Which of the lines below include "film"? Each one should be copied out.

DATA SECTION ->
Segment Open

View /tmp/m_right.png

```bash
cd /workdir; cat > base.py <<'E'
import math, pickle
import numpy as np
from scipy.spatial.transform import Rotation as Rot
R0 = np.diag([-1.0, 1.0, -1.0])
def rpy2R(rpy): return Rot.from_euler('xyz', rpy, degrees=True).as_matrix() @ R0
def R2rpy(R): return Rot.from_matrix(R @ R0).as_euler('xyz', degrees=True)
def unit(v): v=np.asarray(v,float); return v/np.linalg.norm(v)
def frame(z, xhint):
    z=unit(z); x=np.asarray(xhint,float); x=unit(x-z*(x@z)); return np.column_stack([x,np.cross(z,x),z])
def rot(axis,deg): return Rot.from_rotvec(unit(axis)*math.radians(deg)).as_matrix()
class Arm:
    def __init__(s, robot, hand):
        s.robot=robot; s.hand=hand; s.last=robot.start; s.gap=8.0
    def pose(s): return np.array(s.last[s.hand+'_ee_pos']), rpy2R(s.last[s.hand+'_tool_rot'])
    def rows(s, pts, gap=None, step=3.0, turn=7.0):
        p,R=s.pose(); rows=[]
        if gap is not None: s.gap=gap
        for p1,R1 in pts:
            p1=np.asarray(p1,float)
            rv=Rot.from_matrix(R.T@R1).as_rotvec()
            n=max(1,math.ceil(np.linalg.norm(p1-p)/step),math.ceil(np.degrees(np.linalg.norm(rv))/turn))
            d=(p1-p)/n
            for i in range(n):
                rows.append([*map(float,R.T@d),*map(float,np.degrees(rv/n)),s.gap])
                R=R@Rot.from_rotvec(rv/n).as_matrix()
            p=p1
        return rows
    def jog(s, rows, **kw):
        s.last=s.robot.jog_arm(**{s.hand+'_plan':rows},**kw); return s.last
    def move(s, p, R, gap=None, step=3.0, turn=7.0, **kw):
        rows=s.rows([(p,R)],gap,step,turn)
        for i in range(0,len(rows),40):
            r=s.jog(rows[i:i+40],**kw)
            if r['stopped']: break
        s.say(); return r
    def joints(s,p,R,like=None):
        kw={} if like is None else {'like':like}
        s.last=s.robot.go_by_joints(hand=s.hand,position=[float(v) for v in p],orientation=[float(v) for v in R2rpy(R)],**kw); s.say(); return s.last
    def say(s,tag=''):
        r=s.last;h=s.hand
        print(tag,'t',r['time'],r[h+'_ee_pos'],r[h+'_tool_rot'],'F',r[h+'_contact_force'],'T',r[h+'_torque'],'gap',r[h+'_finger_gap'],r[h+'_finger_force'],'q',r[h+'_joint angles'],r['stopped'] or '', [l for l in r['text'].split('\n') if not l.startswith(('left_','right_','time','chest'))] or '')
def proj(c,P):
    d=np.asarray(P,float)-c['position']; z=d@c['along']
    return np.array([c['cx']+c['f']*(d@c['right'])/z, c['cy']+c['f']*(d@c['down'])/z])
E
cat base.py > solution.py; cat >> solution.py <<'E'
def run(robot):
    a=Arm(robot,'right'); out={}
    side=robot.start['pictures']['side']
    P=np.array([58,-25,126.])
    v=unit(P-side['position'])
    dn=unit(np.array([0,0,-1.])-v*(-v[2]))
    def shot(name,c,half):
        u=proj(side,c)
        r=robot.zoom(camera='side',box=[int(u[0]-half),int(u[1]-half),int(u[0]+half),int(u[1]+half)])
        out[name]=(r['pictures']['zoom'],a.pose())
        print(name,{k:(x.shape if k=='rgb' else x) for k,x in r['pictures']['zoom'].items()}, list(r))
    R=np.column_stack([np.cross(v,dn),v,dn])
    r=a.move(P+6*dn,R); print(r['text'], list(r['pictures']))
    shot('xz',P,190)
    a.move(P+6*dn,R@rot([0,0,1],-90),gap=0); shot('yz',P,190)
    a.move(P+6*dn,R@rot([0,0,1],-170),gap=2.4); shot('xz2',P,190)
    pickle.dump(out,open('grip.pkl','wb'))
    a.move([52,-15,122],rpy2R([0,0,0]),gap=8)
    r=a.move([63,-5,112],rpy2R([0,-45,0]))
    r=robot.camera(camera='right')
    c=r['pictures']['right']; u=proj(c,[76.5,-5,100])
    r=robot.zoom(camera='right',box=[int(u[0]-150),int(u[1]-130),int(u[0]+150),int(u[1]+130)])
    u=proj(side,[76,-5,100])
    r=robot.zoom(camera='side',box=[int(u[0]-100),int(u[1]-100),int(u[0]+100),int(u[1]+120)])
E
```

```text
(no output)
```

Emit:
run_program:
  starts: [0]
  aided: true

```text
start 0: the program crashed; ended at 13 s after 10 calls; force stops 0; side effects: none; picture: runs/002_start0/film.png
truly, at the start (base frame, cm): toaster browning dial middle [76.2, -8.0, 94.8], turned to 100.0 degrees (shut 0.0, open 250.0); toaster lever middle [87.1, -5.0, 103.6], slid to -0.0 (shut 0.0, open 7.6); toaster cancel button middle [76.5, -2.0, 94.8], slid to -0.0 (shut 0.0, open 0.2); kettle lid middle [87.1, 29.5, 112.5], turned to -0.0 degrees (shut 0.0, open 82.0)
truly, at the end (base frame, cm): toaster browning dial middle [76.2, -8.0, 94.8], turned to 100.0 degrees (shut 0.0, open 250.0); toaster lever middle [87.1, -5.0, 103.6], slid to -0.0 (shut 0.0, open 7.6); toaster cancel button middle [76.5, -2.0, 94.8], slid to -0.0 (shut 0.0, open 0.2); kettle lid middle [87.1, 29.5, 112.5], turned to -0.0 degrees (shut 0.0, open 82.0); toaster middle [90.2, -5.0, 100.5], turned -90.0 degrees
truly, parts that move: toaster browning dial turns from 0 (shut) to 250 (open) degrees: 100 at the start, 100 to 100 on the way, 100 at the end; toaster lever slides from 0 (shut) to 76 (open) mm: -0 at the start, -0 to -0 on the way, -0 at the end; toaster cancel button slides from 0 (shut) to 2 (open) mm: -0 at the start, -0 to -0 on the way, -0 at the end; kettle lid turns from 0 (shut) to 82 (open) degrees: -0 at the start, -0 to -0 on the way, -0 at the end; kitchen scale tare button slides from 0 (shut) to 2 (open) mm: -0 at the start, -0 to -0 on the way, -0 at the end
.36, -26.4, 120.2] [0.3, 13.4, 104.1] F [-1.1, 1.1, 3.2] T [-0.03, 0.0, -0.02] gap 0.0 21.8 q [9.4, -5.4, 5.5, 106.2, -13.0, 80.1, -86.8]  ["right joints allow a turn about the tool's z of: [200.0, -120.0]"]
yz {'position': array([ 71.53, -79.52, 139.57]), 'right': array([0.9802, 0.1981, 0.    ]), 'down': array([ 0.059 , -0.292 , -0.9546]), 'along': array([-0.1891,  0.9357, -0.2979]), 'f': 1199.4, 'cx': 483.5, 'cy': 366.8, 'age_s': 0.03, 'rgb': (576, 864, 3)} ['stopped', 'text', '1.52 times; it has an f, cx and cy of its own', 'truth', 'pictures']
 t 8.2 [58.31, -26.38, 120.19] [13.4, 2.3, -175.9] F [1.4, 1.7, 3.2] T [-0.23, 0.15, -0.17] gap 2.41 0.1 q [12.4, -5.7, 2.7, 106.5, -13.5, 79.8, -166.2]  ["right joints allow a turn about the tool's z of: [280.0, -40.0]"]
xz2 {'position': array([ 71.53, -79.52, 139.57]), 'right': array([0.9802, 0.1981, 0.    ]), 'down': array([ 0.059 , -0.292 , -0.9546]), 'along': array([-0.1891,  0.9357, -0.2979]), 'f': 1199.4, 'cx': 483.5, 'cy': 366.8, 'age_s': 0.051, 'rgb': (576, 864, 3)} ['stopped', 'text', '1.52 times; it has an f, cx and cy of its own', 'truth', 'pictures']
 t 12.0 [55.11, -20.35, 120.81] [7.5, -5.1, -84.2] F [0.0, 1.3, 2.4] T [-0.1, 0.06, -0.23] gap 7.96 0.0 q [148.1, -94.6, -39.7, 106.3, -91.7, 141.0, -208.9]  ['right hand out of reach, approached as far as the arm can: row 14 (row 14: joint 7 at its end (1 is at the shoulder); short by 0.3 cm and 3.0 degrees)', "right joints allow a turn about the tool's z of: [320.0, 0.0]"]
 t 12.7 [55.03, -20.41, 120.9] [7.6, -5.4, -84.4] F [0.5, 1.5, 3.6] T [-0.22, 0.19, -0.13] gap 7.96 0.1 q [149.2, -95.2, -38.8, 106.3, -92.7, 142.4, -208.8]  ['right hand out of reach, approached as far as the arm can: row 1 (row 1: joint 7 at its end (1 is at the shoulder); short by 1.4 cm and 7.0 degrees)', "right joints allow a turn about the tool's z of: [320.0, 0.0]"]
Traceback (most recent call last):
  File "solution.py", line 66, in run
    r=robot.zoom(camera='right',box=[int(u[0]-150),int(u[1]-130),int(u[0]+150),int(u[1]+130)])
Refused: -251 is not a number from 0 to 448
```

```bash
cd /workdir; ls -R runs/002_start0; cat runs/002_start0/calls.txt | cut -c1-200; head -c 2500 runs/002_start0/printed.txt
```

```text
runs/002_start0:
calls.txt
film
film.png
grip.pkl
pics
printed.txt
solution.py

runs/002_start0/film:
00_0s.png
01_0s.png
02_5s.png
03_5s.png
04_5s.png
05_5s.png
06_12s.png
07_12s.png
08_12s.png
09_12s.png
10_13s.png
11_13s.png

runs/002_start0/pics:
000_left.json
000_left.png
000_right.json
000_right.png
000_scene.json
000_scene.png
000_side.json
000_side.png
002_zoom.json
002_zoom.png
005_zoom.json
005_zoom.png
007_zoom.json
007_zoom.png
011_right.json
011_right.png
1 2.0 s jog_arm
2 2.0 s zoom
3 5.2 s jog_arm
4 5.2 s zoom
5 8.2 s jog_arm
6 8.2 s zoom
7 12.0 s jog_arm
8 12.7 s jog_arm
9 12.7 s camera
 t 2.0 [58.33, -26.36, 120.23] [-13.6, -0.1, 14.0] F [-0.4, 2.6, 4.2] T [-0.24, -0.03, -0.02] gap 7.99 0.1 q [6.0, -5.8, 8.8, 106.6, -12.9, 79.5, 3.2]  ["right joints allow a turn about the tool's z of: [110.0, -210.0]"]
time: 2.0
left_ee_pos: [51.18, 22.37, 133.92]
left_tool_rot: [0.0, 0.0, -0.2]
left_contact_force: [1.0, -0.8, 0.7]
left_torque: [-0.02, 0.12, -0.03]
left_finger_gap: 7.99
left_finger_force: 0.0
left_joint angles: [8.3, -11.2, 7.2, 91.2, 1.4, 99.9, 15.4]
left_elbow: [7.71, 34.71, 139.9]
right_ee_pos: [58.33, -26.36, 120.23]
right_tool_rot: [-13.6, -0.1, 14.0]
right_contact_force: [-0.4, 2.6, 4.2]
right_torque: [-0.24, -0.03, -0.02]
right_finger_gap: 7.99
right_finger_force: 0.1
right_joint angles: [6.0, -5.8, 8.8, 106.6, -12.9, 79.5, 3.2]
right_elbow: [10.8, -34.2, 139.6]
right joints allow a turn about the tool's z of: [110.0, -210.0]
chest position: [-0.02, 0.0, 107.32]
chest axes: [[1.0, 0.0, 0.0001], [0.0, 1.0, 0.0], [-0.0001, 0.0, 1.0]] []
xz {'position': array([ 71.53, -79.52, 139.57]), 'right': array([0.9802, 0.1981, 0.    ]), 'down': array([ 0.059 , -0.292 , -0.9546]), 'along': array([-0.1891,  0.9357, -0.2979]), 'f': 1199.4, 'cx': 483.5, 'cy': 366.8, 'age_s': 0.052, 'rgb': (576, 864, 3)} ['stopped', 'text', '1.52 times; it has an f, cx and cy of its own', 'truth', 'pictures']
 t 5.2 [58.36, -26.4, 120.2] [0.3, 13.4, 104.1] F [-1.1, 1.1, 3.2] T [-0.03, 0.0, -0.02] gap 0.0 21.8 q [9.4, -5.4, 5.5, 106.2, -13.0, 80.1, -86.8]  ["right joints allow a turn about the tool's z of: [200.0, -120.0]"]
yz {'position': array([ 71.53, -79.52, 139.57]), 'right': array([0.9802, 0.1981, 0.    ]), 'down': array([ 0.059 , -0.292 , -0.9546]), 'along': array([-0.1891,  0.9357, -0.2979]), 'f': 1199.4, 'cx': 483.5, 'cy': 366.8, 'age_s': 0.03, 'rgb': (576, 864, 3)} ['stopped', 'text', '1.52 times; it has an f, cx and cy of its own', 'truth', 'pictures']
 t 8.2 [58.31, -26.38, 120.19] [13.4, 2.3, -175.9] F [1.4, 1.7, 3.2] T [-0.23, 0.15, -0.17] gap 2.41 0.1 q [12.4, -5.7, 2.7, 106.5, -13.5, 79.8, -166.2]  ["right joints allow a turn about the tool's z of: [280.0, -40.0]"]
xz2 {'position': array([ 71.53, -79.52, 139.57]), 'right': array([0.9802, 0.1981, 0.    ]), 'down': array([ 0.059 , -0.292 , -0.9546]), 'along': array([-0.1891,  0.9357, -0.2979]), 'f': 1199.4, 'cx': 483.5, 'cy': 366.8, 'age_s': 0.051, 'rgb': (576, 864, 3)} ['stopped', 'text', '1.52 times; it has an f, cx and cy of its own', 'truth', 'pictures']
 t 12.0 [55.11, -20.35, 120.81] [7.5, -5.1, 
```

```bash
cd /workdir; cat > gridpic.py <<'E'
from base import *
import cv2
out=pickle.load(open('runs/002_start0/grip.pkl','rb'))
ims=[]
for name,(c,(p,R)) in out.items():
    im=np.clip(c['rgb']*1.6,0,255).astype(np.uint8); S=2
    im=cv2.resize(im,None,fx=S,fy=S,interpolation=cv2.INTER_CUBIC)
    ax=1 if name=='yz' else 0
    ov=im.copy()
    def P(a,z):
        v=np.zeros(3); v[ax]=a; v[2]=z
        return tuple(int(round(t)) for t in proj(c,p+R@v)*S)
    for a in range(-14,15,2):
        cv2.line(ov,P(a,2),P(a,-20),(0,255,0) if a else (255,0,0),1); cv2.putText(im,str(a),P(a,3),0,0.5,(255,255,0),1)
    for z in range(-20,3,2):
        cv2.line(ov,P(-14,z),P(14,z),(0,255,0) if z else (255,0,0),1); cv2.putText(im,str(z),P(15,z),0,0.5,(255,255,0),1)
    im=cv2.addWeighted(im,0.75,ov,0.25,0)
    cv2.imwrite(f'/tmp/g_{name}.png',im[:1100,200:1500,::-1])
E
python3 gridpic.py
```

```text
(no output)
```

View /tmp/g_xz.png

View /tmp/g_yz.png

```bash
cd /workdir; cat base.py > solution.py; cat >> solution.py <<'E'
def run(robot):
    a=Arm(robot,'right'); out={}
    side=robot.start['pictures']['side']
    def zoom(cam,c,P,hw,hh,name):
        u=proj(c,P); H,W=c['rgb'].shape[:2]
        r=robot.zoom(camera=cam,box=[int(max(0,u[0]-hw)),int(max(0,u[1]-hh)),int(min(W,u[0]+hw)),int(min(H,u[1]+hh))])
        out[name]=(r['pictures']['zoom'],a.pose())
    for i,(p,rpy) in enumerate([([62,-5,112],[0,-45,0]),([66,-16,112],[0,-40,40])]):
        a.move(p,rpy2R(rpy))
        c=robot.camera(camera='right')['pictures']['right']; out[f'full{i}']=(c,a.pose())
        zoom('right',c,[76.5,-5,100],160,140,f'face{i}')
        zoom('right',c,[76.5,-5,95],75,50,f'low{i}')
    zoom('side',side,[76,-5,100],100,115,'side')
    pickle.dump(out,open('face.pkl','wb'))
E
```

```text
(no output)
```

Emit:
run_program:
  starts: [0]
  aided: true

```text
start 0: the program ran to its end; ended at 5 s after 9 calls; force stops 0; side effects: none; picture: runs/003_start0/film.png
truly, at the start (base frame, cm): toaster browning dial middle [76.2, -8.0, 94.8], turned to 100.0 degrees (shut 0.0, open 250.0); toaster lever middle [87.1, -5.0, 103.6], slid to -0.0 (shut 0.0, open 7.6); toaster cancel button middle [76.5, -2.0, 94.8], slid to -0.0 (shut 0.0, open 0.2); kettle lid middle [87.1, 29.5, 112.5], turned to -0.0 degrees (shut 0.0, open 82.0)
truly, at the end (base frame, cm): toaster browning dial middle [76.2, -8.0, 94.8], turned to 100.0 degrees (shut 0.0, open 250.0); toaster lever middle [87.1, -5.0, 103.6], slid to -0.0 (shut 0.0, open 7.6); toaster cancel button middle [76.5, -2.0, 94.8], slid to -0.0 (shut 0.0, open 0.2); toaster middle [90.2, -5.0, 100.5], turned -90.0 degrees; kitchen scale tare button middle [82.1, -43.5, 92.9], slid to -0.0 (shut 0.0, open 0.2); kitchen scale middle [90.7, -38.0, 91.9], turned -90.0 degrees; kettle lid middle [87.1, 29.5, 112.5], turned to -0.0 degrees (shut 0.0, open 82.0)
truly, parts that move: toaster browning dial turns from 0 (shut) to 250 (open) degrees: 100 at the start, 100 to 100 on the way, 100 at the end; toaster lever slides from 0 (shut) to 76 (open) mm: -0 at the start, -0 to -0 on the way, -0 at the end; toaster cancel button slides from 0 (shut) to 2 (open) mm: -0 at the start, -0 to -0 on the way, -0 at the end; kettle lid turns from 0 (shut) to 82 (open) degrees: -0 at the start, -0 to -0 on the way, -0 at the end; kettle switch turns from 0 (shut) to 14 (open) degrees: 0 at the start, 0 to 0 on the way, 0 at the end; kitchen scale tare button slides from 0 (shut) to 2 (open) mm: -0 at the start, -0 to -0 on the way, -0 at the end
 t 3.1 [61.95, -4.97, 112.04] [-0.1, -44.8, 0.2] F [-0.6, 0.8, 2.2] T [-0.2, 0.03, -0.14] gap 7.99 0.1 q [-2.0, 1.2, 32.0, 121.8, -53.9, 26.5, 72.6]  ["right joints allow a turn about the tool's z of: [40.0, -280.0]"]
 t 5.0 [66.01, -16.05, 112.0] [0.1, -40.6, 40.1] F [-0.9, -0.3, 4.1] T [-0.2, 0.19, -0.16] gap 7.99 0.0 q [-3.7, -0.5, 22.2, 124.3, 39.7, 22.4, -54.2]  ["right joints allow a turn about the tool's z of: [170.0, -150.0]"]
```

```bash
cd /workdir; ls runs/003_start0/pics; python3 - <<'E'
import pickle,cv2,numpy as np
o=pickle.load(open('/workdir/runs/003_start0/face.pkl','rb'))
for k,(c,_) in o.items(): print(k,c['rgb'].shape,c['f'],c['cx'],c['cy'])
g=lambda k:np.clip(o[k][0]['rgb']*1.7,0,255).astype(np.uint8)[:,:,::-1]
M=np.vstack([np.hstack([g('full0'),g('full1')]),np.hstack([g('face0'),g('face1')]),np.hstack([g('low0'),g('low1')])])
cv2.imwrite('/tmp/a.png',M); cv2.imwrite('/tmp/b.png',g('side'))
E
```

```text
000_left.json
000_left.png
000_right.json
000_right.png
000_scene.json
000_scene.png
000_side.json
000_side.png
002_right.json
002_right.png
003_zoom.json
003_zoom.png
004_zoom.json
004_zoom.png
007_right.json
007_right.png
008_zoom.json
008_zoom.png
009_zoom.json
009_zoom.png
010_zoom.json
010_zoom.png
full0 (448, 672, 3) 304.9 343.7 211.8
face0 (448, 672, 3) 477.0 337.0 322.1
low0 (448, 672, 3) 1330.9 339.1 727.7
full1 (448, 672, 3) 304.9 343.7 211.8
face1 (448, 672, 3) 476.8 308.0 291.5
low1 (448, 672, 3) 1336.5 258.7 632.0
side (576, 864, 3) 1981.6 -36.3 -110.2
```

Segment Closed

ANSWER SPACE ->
start 0: the program crashed; ended at 13 s after 10 calls; force stops 0; side effects: none; picture: runs/002_start0/film.png
film
film.png
runs/002_start0/film:
start 0: the program ran to its end; ended at 5 s after 9 calls; force stops 0; side effects: none; picture: runs/003_start0/film.png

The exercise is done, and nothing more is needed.